Lucid Culture: Late Beethoven Done His Way

Source: Lucid Culture
April 24, 2012

There’s a school of thought that considers the string quartet repertoire to be the world’s most exciting music – an opinion advanced mostly by people who play those works. The Cypress String Quartet’s new triple-disc set of late Beethoven string quartets (Op. 127, 130,131, 132, 133 and 135) is an album for people who share that point of view. It’s less radical an interpretation than it might seem: in fact, it’s about as retro as possible, simply a dedication to following Beethoven’s dynamics to the letter. It may be the most Beethovenesque of all the recordings out there: the old grump, if he could have heard this, no doubt would have approved.

Partial, and very noteworthy, credit goes to the Quartet’s Cecily Ward, who produced the album: all the close-miking and attention to minute detail pays off with a brightly bristling, intense intimacy enhanced even further via headphones. While you will find yourself having to adjust the volume periodically, that’s the way Beethoven undoubtedly would have intended it. But ultimately it’s the playing even more than the production here that steals the show, a powerful, dynamically charged performance that refuses to back away from storminess while also embracing the quietest passages with a gentle rapturousness that adds just as much power and insight. You could spend the better part of a week downloading every recording of these works available on the web, but ultimately this collection might be the more cost-effective choice.

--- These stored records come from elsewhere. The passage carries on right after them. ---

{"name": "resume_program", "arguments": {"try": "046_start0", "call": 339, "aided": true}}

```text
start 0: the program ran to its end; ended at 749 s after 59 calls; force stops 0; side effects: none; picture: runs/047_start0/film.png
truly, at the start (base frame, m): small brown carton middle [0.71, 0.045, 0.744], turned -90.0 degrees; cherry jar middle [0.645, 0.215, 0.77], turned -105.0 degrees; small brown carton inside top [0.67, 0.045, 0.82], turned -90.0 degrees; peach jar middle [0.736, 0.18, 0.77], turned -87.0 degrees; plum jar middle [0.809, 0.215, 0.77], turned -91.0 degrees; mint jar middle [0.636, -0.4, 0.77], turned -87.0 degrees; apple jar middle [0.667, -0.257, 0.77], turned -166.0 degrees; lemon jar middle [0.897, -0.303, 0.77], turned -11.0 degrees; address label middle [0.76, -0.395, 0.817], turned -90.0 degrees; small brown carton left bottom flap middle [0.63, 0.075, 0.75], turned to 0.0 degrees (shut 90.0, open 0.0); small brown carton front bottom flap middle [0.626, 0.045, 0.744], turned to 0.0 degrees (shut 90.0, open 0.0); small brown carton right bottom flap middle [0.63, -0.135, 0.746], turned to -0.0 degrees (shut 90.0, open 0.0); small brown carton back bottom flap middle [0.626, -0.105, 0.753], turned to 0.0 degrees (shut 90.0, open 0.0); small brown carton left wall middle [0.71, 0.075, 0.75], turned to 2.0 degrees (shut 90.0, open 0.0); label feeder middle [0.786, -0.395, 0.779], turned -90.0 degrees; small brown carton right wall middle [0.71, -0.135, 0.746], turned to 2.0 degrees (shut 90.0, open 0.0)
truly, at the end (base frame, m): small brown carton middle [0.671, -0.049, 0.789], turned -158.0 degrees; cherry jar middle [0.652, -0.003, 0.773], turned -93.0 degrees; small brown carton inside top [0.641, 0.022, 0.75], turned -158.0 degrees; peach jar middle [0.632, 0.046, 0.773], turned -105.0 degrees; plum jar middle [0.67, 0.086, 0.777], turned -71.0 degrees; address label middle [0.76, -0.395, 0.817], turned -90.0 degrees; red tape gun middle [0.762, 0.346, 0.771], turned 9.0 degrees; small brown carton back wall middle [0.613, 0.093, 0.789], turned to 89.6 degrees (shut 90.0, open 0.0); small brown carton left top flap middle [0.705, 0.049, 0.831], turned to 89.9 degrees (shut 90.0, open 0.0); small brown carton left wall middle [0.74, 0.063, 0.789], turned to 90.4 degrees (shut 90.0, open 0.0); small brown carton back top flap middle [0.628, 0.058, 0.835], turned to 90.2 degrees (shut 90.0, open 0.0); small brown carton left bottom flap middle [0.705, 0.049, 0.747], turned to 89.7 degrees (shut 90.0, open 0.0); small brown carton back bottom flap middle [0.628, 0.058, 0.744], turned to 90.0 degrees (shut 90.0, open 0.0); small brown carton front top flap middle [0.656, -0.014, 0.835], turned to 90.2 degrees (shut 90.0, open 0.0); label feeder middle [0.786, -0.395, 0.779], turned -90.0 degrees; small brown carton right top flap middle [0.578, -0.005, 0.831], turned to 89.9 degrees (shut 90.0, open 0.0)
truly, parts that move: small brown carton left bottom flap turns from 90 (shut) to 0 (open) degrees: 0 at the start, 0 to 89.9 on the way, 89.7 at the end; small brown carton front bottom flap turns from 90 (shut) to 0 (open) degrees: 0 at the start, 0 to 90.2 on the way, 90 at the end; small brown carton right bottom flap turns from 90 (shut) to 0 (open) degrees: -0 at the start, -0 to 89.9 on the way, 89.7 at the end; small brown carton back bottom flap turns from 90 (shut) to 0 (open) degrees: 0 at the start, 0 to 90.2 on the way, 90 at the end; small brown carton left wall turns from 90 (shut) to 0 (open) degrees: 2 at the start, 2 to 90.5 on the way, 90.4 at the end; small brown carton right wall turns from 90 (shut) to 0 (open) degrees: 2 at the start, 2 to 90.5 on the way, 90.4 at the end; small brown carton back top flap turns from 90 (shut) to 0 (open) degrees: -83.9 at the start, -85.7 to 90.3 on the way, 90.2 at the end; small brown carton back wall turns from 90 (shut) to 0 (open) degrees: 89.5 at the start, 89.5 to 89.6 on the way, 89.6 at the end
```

Suffice it to say that Beethoven’s late quartets are arguably the high point of a career spent pushing the envelope, a feat even more noteworthy considering that he was in ill health and could increasingly hear only less and less of what he was writing. Violinists Ward and Tom Stone, violist Ethan Filner and cellist Jennifer Kloetzel celebrate the unexpected throughout these works: the attention to detail is astounding. Unexpected passages leap out at you and are every bit as interesting as the main themes, sometimes more so. For example, in Op. 127, the second movement becomes much more of a nocturne than a courtly waltz; and then the ensemble gives it a suspenseful bounce. Suspense is the key to so much here: the sudden swells and pervasive unease in the following movement; the briskly wintry foreshadowing of the first movement of Op. 132; the emphatic oomph that springs out of its waltzing third movement; Kloetzel’s cello as omnipresent reality check beneath the hypnotic dreaminess of the fourth movement of Op. 131; the spacious pacing of brooding swells within the comfortable crepulscule atmospherics of Op. 135′s second movement; and the absolutely macabre, insistent tritones of that work’s final movement, the Quartet allowing the frantic horror to linger even as the passage recedes into Haydnesque pleasantry. It would take a small book to list all the highlights. For a more in-depth look at disc two, here’s a review of that one (with Op. 130 and both its “final” ending and the famous Grosse Fugue that Stravinsky reputedly picked as his alltime favorite composition), previously issued as a stand-alone disc toward the end of 2010.

Conceivably, at low volume, this might make suitable background music, although at too low a volume, considering the dynamics, the music fades in and out. But this wasn’t created as background music: this recording is for anyone who would prefer to revel in the power and vast emotional scope of these immortal works. The Cypress String Quartet have a couple of New York shows this month celebrating the release of this album: Wednesday the 25th they’re playing a free show at 7 PM in the auditorium of the computer store at 1981 Broadway on the upper west, with a benefit concert at PS321 at 100 Attorney St. on the Lower East Side at 7 PM on the 26th.